Miami Thoracic Surgeons Achieve Pain Control With Minimal or No Opioids

PainRelief.com Interview with:
Dao Minh Nguyen, MD, MSc FRCSC FACS
Thoracic Cancers Group Go-Lead
Sylvester Comprehensive Cancer Center
University of Miami Miller School of Medicine

PainRelief.com: What is the background for this study?

Response: Patients undergoing thoracic surgery operations experience significant acute incisional pain as well as chronic pain many months after.

The mainstay of treatment is based on frequent use of potent and addictive-prone opioids such as hydromorphone, oxycodone at high dosages and long duration.
There is a high incidence of persistent opioid users and chronic opioids users in surgical patient population. This certainly contributes to the opioid epidemic in the USA and worldwide.

We implemented a peri-operative care protocol for patients undergoing thoracic surgery operations called Enhanced Recovery after Thoracic Surgery (ERATS). The overarching goal of ERATS is to streamline care for thoracic surgery patients particularly in the postoperative period to mitigate pain with opioid-free strategy, to minimize postoperative complications, rapid return to baseline states and safe, early discharge home. This protocol follows guidelines of the ERAS principles and is developed for thoracic patients to address their unique needs.

Once pain is adequately addressed with opioid-free strategy with elimination of opioid-associated side effects, rapid recovery after surgery can be achieved.

We routinely perform intraoperative intercostal nerve blocks under direct vision by infiltrating the soft-tissue surrounding 9 to 10 intercostal nerves with long-acting local anesthetic agent Exparel® admixed with the rapid-acting anesthetic agent bupivacaine. This is a form of regional analgesia. We also infiltrate the skin incisions with the local anesthetic mixture. Patients are prescribed schedule round-the-clock oral non-opioid analgesics Tylenol, gabapentin and a non-steroidal anti-inflammatory drugs (NSAIDs) such Toradol, Motrin or Celebrex. Mild opioid such as Tramadol and low-dose of oxycodone are available on needed-basis for rescue pain management.

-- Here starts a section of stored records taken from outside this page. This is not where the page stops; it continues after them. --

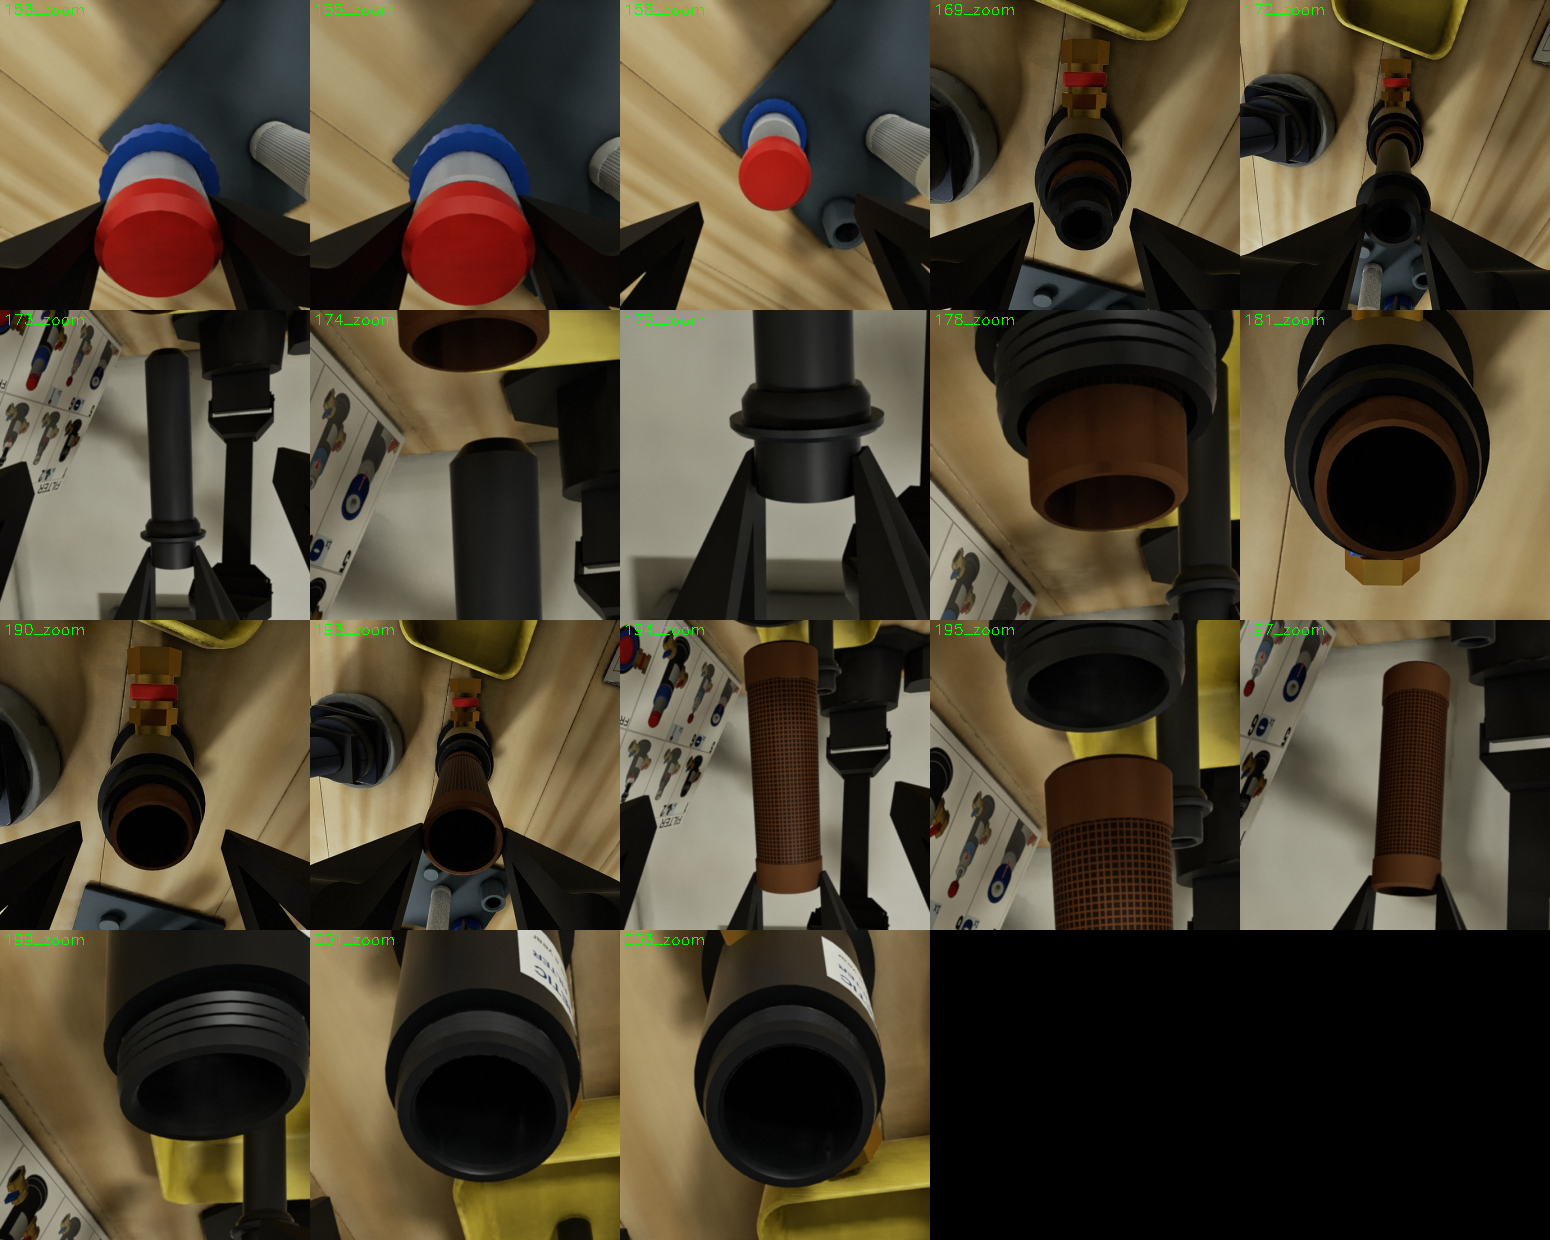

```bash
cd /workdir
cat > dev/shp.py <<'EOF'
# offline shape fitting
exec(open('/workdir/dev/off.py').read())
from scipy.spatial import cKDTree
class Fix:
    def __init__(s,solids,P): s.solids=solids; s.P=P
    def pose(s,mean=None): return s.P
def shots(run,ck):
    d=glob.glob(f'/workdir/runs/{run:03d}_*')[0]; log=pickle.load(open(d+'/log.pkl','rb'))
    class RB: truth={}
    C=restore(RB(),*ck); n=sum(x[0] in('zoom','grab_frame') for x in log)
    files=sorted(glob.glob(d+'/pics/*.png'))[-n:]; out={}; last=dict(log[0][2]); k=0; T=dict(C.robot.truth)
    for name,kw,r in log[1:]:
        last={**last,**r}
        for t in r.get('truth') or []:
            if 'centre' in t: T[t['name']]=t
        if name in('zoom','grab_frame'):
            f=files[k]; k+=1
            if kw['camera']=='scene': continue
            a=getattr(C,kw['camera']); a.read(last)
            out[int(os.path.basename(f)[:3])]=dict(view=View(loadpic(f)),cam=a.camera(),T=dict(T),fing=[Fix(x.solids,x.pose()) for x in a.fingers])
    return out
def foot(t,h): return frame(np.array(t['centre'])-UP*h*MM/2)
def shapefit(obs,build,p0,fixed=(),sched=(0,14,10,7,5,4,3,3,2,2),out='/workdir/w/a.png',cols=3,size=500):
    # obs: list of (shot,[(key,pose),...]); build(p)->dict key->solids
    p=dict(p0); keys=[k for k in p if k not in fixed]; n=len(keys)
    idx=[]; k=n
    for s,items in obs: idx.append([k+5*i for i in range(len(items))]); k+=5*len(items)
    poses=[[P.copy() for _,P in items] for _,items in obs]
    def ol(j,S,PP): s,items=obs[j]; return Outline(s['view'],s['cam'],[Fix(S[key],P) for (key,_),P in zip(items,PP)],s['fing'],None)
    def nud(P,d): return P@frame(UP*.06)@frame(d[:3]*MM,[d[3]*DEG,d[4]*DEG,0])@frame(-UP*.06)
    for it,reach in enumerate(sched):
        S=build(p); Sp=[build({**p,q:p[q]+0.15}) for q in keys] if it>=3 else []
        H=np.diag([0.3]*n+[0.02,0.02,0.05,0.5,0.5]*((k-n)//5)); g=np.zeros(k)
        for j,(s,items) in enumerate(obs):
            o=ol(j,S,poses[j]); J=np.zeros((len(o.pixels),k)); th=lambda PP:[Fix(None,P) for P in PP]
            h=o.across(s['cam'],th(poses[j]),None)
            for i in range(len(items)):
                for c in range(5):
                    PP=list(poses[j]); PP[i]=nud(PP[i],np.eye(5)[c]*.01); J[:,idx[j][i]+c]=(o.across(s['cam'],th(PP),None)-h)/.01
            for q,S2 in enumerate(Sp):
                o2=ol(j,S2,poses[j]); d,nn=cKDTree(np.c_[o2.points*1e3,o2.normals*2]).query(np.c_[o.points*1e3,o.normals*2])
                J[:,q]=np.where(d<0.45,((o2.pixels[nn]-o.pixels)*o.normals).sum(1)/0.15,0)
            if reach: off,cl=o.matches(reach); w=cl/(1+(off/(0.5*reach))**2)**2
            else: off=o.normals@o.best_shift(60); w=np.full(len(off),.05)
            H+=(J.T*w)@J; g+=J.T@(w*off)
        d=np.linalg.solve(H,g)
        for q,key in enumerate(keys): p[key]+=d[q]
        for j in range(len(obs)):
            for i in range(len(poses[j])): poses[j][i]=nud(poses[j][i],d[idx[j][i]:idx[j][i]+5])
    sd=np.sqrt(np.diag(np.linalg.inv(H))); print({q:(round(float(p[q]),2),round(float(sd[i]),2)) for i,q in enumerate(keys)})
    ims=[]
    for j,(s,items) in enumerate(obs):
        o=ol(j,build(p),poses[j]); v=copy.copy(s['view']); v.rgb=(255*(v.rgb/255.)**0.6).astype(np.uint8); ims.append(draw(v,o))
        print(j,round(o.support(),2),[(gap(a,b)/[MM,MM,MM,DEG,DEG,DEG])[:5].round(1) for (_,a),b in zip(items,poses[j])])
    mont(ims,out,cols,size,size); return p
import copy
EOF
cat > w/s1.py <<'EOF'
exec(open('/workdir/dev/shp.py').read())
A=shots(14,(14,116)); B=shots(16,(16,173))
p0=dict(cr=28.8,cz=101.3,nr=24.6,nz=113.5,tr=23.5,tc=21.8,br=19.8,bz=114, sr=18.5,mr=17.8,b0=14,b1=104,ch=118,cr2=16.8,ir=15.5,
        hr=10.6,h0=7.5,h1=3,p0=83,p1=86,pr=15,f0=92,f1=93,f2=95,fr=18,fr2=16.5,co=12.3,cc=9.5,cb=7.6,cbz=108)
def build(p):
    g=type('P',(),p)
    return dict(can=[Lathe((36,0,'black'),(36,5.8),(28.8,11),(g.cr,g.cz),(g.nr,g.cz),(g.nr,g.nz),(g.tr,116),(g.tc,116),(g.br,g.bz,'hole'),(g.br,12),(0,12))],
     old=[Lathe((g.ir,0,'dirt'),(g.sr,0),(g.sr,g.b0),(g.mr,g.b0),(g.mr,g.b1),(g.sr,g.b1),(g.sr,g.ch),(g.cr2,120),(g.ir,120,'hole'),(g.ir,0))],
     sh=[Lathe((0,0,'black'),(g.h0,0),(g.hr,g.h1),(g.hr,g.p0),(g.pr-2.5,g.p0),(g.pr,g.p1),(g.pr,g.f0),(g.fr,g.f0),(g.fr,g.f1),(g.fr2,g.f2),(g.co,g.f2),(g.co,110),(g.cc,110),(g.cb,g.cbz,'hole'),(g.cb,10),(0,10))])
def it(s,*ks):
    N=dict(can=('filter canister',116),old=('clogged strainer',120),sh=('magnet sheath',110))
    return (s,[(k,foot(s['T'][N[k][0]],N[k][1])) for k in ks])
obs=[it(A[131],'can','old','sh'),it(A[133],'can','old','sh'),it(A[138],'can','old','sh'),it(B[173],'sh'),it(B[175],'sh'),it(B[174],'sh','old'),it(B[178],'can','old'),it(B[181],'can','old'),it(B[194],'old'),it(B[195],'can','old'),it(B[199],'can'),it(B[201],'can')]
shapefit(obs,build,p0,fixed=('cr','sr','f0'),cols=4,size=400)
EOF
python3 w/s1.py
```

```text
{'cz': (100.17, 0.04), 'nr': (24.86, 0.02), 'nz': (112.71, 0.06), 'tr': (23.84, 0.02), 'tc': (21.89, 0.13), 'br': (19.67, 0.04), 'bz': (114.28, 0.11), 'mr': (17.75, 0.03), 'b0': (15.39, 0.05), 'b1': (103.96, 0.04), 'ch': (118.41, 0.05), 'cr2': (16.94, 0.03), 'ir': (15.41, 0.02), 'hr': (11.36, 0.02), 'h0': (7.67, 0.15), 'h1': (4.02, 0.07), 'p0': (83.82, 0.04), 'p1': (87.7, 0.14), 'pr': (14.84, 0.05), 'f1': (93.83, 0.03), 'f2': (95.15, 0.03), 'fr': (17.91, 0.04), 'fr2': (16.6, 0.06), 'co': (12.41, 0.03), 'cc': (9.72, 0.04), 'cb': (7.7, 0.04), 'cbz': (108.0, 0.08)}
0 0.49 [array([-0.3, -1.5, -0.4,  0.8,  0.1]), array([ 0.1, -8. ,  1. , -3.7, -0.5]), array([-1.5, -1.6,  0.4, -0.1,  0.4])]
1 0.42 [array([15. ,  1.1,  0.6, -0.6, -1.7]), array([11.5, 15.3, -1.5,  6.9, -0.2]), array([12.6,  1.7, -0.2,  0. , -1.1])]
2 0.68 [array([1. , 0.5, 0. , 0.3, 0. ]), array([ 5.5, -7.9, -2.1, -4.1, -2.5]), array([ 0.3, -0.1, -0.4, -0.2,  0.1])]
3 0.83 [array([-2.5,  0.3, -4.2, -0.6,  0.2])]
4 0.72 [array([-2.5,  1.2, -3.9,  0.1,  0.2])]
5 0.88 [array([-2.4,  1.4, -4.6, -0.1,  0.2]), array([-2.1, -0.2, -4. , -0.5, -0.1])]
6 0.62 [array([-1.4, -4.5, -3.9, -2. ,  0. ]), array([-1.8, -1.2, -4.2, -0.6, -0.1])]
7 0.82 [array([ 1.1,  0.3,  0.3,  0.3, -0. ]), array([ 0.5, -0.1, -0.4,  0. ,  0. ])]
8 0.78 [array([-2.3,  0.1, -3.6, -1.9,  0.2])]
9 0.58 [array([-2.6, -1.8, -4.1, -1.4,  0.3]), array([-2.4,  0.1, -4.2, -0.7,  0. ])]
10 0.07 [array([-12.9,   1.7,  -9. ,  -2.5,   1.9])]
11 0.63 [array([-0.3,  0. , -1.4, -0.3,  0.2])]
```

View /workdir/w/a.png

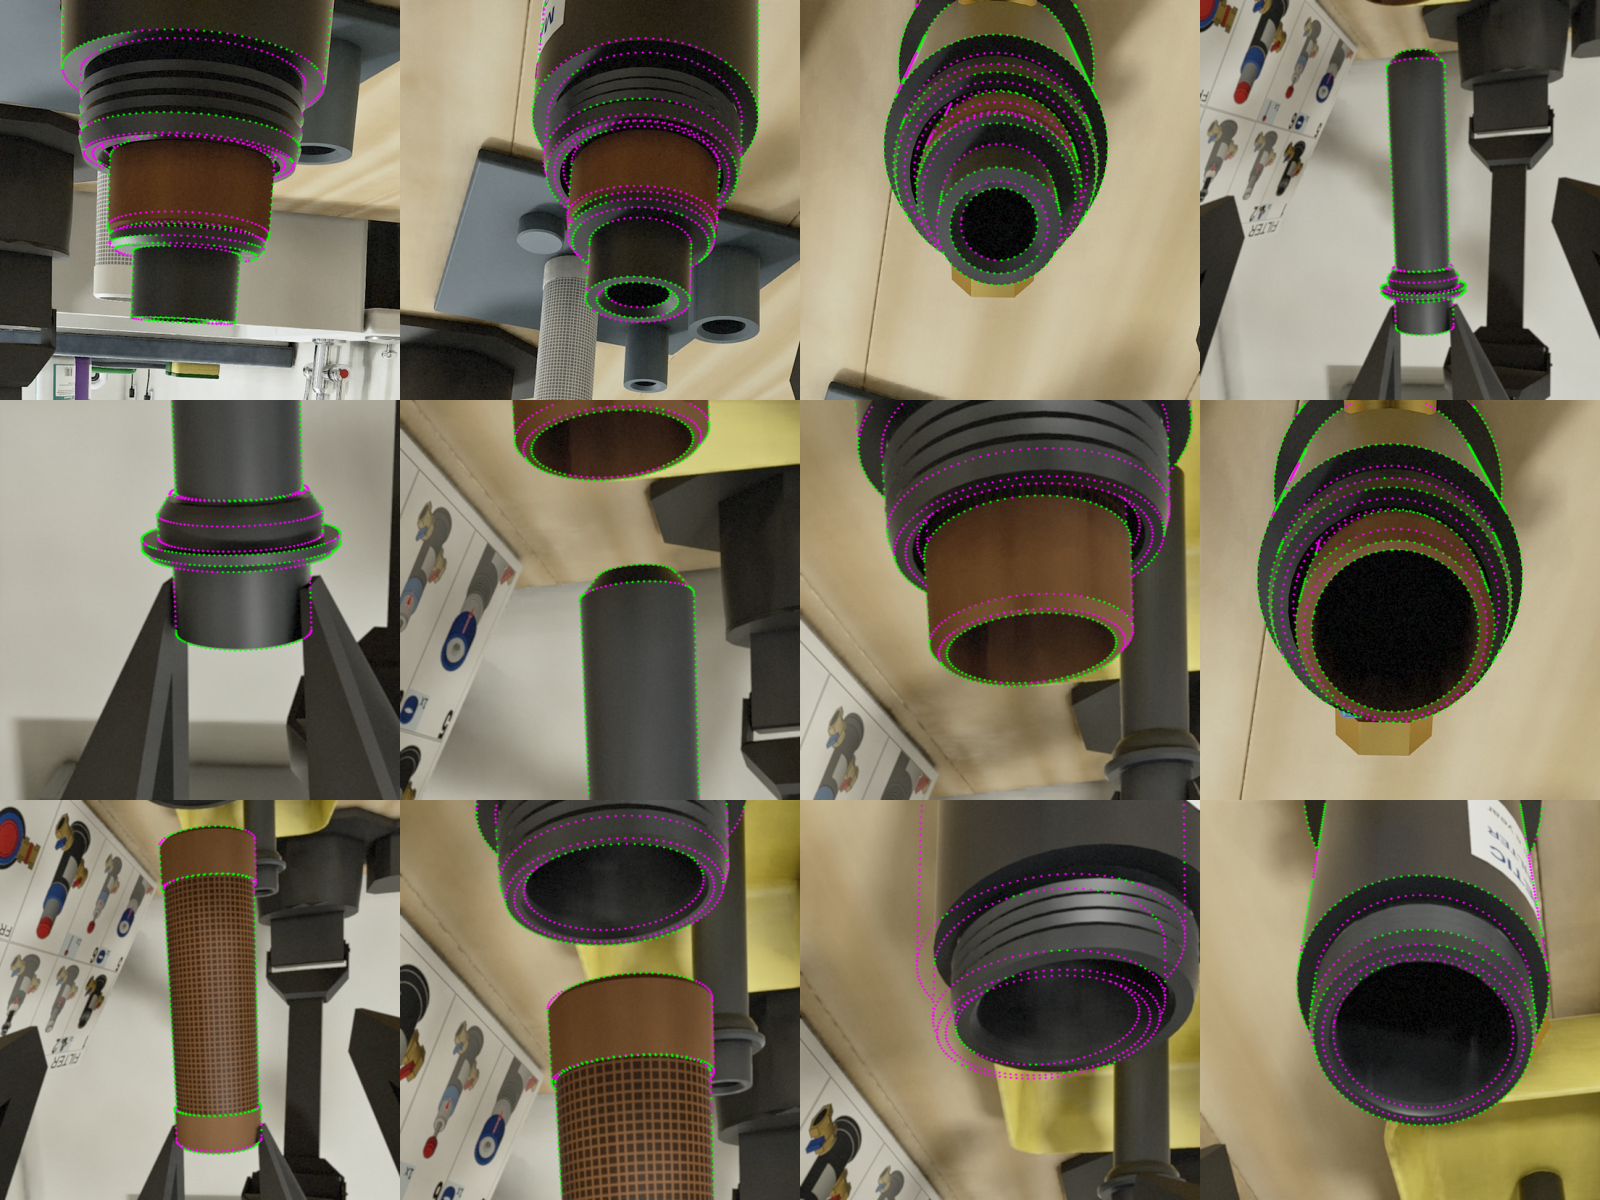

This ERATS protocol was implemented in February 2018 and is our main postoperative care protocol ever since. Its performance was regularly reviewed, and protocol updated to achieve optimal postoperative outcomes. The optimized ERATS protocol was implemented in 1/1/2020.

PainRelief.com: What are the main findings?

Response: We observed that patients cared by this optimized protocol have less pain, use less opioid in hospital and have shorter length of stay and lower rates of complications. That prompted us to do this study to objectively and quantitatively assess the opioid utilization in the postoperative period (both in-hospital and after discharges) of optimized ERATS patients.

The main findings are 60% of patients were discharged home after a major thoracic operations without opioid prescriptions, the remaining 40% only use low dose of opioids mainly the mild non-addictive synthetic opioid tramadol. Patients of the entire cohort described average postoperative pain of 2 (range 0-3) using a 0-to-10 scale (0: no pain, 10: most excruciating pain). They use an equivalent of 1 to 1.5 tablets of 5-mg oxycodone. Those patients going home without the need of opioid prescriptions had much less pain and use little if at all any opioid while in hospital.

Another important finding is the very low rate of persistent opioid use (defined as opioid use within 180 days of the index operation) compared to those discharged with opioid prescriptions and did fill them for use. The significance of this study is to demonstrate that opiod-free pain management after thoracic surgery is possible in most of our patients, less prolonged need for opioid in this subgroup of patient population our ability to identify clinico-demographic factors associated with opioid-free discharges that can be exploited to increase even higher incidence of opioid-free patient population

PainRelief.com: What should readers take away from your report?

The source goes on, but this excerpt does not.